At closing, an escrow agent is given the necessary parts of the deal to complete the purchase. First, the buyer puts the purchase price forward along with the promissory loan. Second, the bank advances the mortgage and the loan. Finally, the seller delivers the deed.

The Deed

The deed requires actual delivery which means that there is the intent to deliver at the time of delivery.

Rosengrant v. Rosengrant

629 P.2d 800 (Ok. Ct. App. 1981).

Jay Rosengrant is the defendant while his brother is the plaintiff. Jay lost and appealed.


Was there legal delivery?


Legal delivery requires actual delivery with the intent to deliver at the time of the transfer. This is the same rule as a inter vivos gift.


There was no valid delivery and thus the deed is void. Affirmed.


Jay had an elderly aunt and uncle who owned a farm. Both the aunt and uncle became ill and were about to pass. Before their passing, Jay’s uncle called Jay to the bank with him. At the bank, the uncle delivered the farm to Jay but said that it would go into the record at the aunt and uncle’s death.

Once the aunt and uncle died, Jay went to put the deed into the record, which was done. Jay’s brother than filed a petition to remove the deed from the record and void the deed because the delivery was not valid.


There was no actual delivery here. The attempt to make an appearance of delivery in the present for an actual delivery in the future does not qualify as valid.

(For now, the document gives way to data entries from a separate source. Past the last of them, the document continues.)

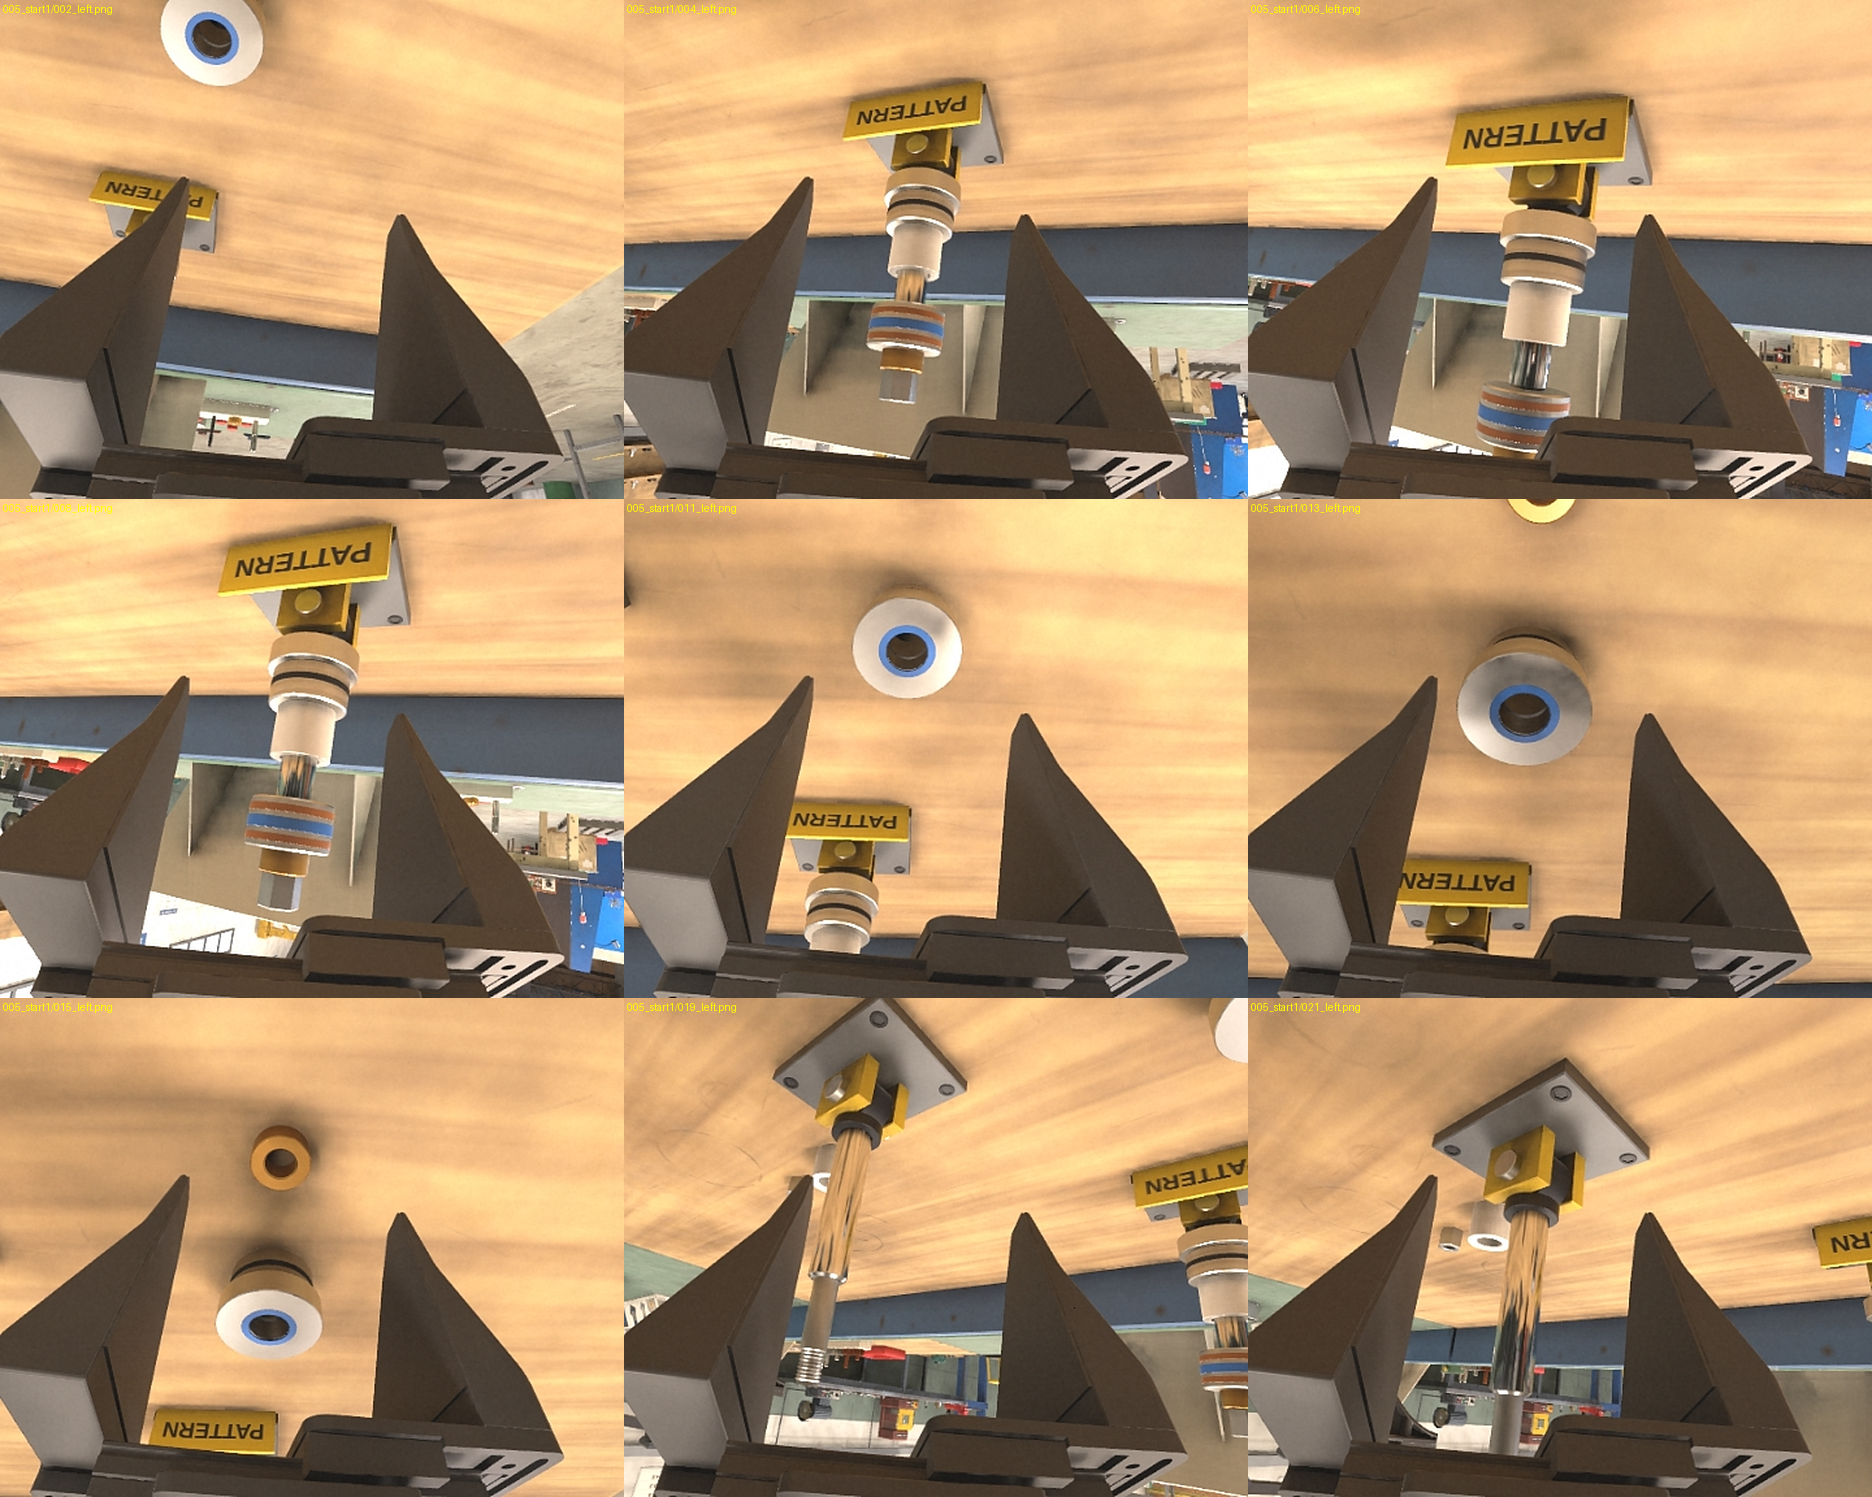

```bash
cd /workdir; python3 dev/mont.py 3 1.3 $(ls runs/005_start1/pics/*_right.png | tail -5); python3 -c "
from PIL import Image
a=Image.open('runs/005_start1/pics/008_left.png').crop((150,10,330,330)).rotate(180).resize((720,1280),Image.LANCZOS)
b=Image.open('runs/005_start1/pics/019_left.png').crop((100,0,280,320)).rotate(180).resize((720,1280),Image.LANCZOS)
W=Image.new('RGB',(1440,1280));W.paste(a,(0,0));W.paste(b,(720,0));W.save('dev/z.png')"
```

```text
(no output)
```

Instead, because this was a delivery with the intent to deliver in the future, there was no valid delivery and the deed is void. This is further evidenced by the fact that Jay was the only surviving person who could testify of the events of the day and that the envelope containing the deed said that either the uncle or Jay the uncle could claim the deed.

Additional Notes

If this is a valid delivery, then Jay takes possession. If this is not a valid delivery, then the property will be divided according to the will or intestate succession.

Delivery requires two parts

  1. Donative intent
  2. Immediate delivery with an objective method of transfer.

Here, there was donative intent: there is no doubt the aunt and uncle wanted Jay to have the property. However, the transfer did not give immediate transfer of control. For example, the uncle could claim the deed anytime during his life, the uncle was paying taxes on the land, make attempts to sell the property. In other words, the intent was to transfer the deed in the future.

Remedy for Breach

Courts generally disfavor specific performance. However, specific performance may be a remedy for breach if damages are inadequate. Often, real property is unique, often creating a cause for specific performance. However, sometimes real property is not unique. In these instances, when is specific performance necessary?

Giannini v. First Nat’l Bank of Des Plaines

483 N.E.2d 924 (Ill. App. 1985).

Giannini is the plaintiff, seeking specific performance. His claims were dismissed at trial and he appeals.


Is specific performance appropriate?


Specific performance may be necessary to remedy a breach of contract if other remedies are inadequate.


Specific performance is necessary in this instance.


Giannini had made a contract to purchase a condo once it was built. However, the company was about to foreclose and sold their interest in the property to the Bank. Instead of developing the land into a condo as promised, the land was to be utilized as a rental property. As such, Giannini sued for specific performance so his unit would be a condo. The trial court dismissed saying:

  1. There was no condo in existence.
  2. The remedy would be economically disadvantageous to the Bank.
  3. The remedy would be cumbersome because it would require the court to oversee a conversion.

The arguments presented by the bank and the trial court are unpersuasive. First, the condo is in existence. In other words, the property is physically there but the bank simply refused to call the unit a condo. As such, the argument fails. Second, the bank argues that the condo is not unique. There are other units similar to the one Giannini wants. However, the court says that there is no evidence showing just how similar the units are. Finally, because the bank agreed to accept the original building plans, they are not able to back out of the agreement now simply because the agreement causes financial hardship.

Note that other methods of remedy include damages and rescission.


The content contained in this article may contain inaccuracies and is not intended to reflect the opinions, views, beliefs, or practices of any academic professor or publication. Instead, this content is a reflection on the author’s understanding of the law and legal practices.